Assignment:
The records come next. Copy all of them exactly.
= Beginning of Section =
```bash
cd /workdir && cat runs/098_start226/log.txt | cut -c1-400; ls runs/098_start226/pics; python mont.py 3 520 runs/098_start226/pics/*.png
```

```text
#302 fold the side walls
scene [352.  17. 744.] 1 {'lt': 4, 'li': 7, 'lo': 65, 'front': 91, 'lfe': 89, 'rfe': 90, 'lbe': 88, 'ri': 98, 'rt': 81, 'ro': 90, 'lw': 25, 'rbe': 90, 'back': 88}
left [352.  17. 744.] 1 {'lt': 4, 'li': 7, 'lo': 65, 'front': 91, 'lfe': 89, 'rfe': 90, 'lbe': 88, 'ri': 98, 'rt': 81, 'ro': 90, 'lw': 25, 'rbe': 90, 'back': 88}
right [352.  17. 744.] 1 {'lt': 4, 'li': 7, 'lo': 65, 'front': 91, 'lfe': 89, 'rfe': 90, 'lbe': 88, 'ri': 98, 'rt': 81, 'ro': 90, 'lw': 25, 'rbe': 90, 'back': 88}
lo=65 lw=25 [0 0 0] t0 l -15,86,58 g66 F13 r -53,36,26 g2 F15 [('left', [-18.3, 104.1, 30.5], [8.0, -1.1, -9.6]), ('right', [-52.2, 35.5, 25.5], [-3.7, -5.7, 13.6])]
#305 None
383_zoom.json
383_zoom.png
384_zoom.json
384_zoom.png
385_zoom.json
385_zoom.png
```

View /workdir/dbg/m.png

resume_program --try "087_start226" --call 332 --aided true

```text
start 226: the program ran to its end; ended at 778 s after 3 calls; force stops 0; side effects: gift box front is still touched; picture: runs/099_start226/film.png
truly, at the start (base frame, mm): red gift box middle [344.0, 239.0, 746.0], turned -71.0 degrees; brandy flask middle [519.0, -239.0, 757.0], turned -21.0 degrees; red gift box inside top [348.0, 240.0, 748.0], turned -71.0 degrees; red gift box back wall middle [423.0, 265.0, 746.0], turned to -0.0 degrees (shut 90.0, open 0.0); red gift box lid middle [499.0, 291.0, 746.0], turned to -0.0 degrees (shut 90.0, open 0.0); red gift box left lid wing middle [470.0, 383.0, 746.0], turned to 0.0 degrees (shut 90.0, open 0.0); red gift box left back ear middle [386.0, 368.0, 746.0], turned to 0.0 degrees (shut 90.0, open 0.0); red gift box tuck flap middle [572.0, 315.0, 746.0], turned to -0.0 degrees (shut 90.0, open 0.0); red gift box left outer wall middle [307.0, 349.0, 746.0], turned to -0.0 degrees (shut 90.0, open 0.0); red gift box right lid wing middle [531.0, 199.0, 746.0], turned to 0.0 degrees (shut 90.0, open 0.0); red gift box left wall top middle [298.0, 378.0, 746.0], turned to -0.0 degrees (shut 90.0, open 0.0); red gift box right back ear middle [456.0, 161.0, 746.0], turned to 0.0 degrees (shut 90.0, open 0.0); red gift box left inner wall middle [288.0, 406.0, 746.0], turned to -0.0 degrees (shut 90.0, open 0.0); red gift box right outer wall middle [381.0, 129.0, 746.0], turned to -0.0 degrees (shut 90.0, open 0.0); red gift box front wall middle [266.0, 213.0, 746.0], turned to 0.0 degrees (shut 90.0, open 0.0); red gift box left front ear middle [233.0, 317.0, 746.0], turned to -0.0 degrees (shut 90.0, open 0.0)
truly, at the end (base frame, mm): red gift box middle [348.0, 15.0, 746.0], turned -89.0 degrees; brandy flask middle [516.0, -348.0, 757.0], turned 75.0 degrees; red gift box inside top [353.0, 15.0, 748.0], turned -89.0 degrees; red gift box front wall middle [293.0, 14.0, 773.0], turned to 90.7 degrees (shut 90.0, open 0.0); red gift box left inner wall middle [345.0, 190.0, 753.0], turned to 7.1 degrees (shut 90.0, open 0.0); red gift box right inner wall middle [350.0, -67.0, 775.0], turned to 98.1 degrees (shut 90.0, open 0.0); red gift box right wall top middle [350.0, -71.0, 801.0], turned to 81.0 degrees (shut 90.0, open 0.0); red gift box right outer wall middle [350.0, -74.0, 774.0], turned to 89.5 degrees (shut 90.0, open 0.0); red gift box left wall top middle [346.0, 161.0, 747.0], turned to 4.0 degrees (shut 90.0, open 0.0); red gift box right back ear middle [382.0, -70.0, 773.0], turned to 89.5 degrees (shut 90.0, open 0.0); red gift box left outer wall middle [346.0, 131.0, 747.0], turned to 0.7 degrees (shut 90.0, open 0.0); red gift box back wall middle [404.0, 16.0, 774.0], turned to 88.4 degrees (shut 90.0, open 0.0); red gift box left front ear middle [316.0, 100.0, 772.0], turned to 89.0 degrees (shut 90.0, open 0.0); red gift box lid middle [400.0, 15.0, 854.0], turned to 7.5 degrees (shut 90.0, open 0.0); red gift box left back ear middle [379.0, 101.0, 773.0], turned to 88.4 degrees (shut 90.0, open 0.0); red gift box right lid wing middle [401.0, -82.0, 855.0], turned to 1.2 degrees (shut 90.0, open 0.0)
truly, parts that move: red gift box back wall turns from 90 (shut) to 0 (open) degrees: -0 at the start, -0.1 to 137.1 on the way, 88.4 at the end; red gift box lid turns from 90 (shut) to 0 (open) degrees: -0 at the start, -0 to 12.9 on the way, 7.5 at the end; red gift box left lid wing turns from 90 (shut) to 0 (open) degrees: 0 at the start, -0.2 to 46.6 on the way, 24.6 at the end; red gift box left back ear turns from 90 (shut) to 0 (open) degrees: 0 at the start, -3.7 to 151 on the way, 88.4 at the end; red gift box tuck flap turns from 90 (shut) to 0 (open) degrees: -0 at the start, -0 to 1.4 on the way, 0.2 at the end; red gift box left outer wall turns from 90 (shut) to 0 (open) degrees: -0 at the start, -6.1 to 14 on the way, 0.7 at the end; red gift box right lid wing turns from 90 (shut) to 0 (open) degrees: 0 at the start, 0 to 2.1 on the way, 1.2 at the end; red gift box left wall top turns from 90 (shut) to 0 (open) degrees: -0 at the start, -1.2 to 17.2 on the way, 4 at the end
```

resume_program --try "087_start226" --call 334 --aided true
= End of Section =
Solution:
```bash
cd /workdir && cat runs/098_start226/log.txt | cut -c1-400; ls runs/098_start226/pics; python mont.py 3 520 runs/098_start226/pics/*.png
```

```text
#302 fold the side walls
scene [352.  17. 744.] 1 {'lt': 4, 'li': 7, 'lo': 65, 'front': 91, 'lfe': 89, 'rfe': 90, 'lbe': 88, 'ri': 98, 'rt': 81, 'ro': 90, 'lw': 25, 'rbe': 90, 'back': 88}
left [352.  17. 744.] 1 {'lt': 4, 'li': 7, 'lo': 65, 'front': 91, 'lfe': 89, 'rfe': 90, 'lbe': 88, 'ri': 98, 'rt': 81, 'ro': 90, 'lw': 25, 'rbe': 90, 'back': 88}
right [352.  17. 744.] 1 {'lt': 4, 'li': 7, 'lo': 65, 'front': 91, 'lfe': 89, 'rfe': 90, 'lbe': 88, 'ri': 98, 'rt': 81, 'ro': 90, 'lw': 25, 'rbe': 90, 'back': 88}
lo=65 lw=25 [0 0 0] t0 l -15,86,58 g66 F13 r -53,36,26 g2 F15 [('left', [-18.3, 104.1, 30.5], [8.0, -1.1, -9.6]), ('right', [-52.2, 35.5, 25.5], [-3.7, -5.7, 13.6])]
#305 None
383_zoom.json
383_zoom.png
384_zoom.json
384_zoom.png
385_zoom.json
385_zoom.png
```

View /workdir/dbg/m.png

resume_program --try "087_start226" --call 332 --aided true

```text
start 226: the program ran to its end; ended at 778 s after 3 calls; force stops 0; side effects: gift box front is still touched; picture: runs/099_start226/film.png
truly, at the start (base frame, mm): red gift box middle [344.0, 239.0, 746.0], turned -71.0 degrees; brandy flask middle [519.0, -239.0, 757.0], turned -21.0 degrees; red gift box inside top [348.0, 240.0, 748.0], turned -71.0 degrees; red gift box back wall middle [423.0, 265.0, 746.0], turned to -0.0 degrees (shut 90.0, open 0.0); red gift box lid middle [499.0, 291.0, 746.0], turned to -0.0 degrees (shut 90.0, open 0.0); red gift box left lid wing middle [470.0, 383.0, 746.0], turned to 0.0 degrees (shut 90.0, open 0.0); red gift box left back ear middle [386.0, 368.0, 746.0], turned to 0.0 degrees (shut 90.0, open 0.0); red gift box tuck flap middle [572.0, 315.0, 746.0], turned to -0.0 degrees (shut 90.0, open 0.0); red gift box left outer wall middle [307.0, 349.0, 746.0], turned to -0.0 degrees (shut 90.0, open 0.0); red gift box right lid wing middle [531.0, 199.0, 746.0], turned to 0.0 degrees (shut 90.0, open 0.0); red gift box left wall top middle [298.0, 378.0, 746.0], turned to -0.0 degrees (shut 90.0, open 0.0); red gift box right back ear middle [456.0, 161.0, 746.0], turned to 0.0 degrees (shut 90.0, open 0.0); red gift box left inner wall middle [288.0, 406.0, 746.0], turned to -0.0 degrees (shut 90.0, open 0.0); red gift box right outer wall middle [381.0, 129.0, 746.0], turned to -0.0 degrees (shut 90.0, open 0.0); red gift box front wall middle [266.0, 213.0, 746.0], turned to 0.0 degrees (shut 90.0, open 0.0); red gift box left front ear middle [233.0, 317.0, 746.0], turned to -0.0 degrees (shut 90.0, open 0.0)
truly, at the end (base frame, mm): red gift box middle [348.0, 15.0, 746.0], turned -89.0 degrees; brandy flask middle [516.0, -348.0, 757.0], turned 75.0 degrees; red gift box inside top [353.0, 15.0, 748.0], turned -89.0 degrees; red gift box front wall middle [293.0, 14.0, 773.0], turned to 90.7 degrees (shut 90.0, open 0.0); red gift box left inner wall middle [345.0, 190.0, 753.0], turned to 7.1 degrees (shut 90.0, open 0.0); red gift box right inner wall middle [350.0, -67.0, 775.0], turned to 98.1 degrees (shut 90.0, open 0.0); red gift box right wall top middle [350.0, -71.0, 801.0], turned to 81.0 degrees (shut 90.0, open 0.0); red gift box right outer wall middle [350.0, -74.0, 774.0], turned to 89.5 degrees (shut 90.0, open 0.0); red gift box left wall top middle [346.0, 161.0, 747.0], turned to 4.0 degrees (shut 90.0, open 0.0); red gift box right back ear middle [382.0, -70.0, 773.0], turned to 89.5 degrees (shut 90.0, open 0.0); red gift box left outer wall middle [346.0, 131.0, 747.0], turned to 0.7 degrees (shut 90.0, open 0.0); red gift box back wall middle [404.0, 16.0, 774.0], turned to 88.4 degrees (shut 90.0, open 0.0); red gift box left front ear middle [316.0, 100.0, 772.0], turned to 89.0 degrees (shut 90.0, open 0.0); red gift box lid middle [400.0, 15.0, 854.0], turned to 7.5 degrees (shut 90.0, open 0.0); red gift box left back ear middle [379.0, 101.0, 773.0], turned to 88.4 degrees (shut 90.0, open 0.0); red gift box right lid wing middle [401.0, -82.0, 855.0], turned to 1.2 degrees (shut 90.0, open 0.0)
truly, parts that move: red gift box back wall turns from 90 (shut) to 0 (open) degrees: -0 at the start, -0.1 to 137.1 on the way, 88.4 at the end; red gift box lid turns from 90 (shut) to 0 (open) degrees: -0 at the start, -0 to 12.9 on the way, 7.5 at the end; red gift box left lid wing turns from 90 (shut) to 0 (open) degrees: 0 at the start, -0.2 to 46.6 on the way, 24.6 at the end; red gift box left back ear turns from 90 (shut) to 0 (open) degrees: 0 at the start, -3.7 to 151 on the way, 88.4 at the end; red gift box tuck flap turns from 90 (shut) to 0 (open) degrees: -0 at the start, -0 to 1.4 on the way, 0.2 at the end; red gift box left outer wall turns from 90 (shut) to 0 (open) degrees: -0 at the start, -6.1 to 14 on the way, 0.7 at the end; red gift box right lid wing turns from 90 (shut) to 0 (open) degrees: 0 at the start, 0 to 2.1 on the way, 1.2 at the end; red gift box left wall top turns from 90 (shut) to 0 (open) degrees: -0 at the start, -1.2 to 17.2 on the way, 4 at the end
```

resume_program --try "087_start226" --call 334 --aided true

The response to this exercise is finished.